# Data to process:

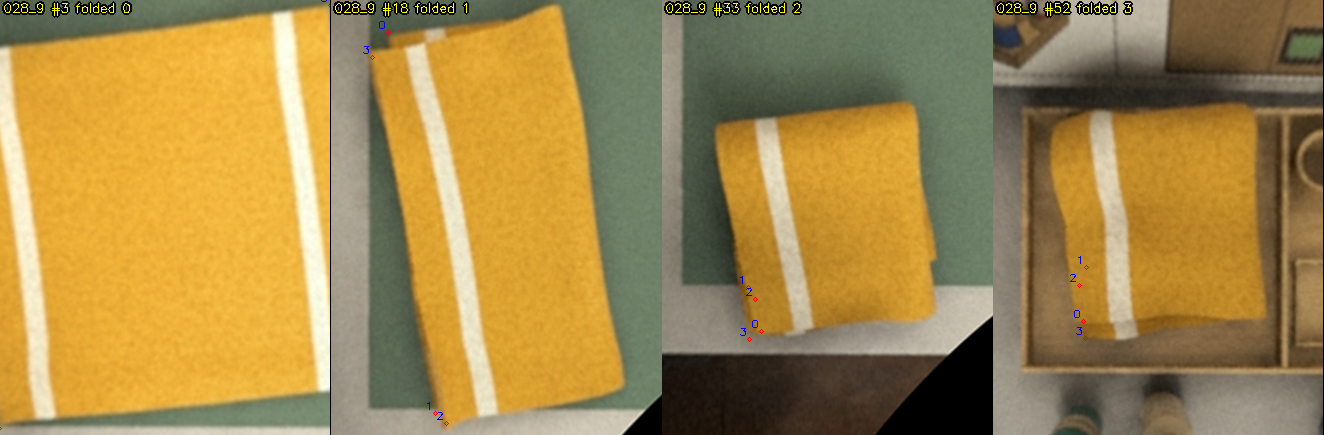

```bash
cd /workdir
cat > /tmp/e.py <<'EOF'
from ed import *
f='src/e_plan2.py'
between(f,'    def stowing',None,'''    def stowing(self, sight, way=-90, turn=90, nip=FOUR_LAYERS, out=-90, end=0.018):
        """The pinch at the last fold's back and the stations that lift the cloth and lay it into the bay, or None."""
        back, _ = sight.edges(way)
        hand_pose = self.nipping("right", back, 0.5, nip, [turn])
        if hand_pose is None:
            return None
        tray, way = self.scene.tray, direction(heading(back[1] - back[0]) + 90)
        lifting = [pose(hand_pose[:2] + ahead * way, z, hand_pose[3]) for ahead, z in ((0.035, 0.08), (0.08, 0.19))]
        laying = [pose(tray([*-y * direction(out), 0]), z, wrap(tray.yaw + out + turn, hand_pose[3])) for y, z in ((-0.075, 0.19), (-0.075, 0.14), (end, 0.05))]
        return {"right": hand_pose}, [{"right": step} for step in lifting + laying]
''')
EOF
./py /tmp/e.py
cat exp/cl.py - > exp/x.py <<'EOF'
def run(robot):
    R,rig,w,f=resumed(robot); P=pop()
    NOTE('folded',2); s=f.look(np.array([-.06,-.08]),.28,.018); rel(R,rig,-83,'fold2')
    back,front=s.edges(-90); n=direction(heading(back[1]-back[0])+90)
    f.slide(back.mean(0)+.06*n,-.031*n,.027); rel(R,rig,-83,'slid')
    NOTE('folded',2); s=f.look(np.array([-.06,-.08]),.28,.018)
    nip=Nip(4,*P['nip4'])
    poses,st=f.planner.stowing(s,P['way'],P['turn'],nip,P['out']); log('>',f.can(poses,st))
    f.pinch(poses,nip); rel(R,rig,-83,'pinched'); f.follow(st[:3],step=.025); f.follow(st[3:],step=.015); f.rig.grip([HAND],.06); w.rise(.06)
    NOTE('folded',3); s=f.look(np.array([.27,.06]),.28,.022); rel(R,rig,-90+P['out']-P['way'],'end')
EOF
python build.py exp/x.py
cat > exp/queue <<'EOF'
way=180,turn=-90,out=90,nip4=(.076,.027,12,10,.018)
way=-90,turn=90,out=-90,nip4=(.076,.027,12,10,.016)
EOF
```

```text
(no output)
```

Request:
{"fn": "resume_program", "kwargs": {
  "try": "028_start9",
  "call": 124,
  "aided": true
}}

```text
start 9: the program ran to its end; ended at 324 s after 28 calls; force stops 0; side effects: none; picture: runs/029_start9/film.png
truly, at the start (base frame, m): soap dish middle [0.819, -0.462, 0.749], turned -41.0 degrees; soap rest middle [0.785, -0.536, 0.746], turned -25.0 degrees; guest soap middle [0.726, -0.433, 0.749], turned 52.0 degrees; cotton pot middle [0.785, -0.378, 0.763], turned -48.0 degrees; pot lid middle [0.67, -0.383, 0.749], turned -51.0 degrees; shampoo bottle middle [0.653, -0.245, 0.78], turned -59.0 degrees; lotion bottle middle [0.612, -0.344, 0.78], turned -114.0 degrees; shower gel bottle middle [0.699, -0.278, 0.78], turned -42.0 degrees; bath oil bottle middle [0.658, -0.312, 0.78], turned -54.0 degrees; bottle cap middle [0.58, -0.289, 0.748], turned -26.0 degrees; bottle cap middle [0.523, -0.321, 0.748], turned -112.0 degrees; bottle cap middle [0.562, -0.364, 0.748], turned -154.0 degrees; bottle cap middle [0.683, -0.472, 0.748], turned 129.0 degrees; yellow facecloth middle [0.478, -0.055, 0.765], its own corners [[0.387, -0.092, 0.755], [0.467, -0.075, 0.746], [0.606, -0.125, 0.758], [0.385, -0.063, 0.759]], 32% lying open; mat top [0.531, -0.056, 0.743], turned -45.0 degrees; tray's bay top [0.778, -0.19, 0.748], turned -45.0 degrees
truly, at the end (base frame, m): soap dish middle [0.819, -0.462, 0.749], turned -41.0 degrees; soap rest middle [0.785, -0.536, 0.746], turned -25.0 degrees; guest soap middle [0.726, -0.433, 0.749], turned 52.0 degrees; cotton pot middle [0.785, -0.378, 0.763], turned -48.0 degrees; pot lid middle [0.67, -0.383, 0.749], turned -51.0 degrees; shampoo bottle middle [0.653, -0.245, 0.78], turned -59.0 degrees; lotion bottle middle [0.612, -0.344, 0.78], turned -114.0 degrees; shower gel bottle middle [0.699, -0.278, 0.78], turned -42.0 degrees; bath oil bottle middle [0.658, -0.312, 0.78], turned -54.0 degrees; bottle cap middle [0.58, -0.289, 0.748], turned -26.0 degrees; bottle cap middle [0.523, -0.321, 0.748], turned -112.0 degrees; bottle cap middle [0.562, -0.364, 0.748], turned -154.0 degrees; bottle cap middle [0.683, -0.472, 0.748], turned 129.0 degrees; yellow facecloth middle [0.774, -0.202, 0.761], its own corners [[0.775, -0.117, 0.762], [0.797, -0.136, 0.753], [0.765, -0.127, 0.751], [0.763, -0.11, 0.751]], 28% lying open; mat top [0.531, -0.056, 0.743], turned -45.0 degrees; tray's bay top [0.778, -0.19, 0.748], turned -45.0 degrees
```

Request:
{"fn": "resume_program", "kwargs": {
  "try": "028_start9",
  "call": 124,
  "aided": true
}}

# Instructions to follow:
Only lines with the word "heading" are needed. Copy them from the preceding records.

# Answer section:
        tray, way = self.scene.tray, direction(heading(back[1] - back[0]) + 90)
    back,front=s.edges(-90); n=direction(heading(back[1]-back[0])+90)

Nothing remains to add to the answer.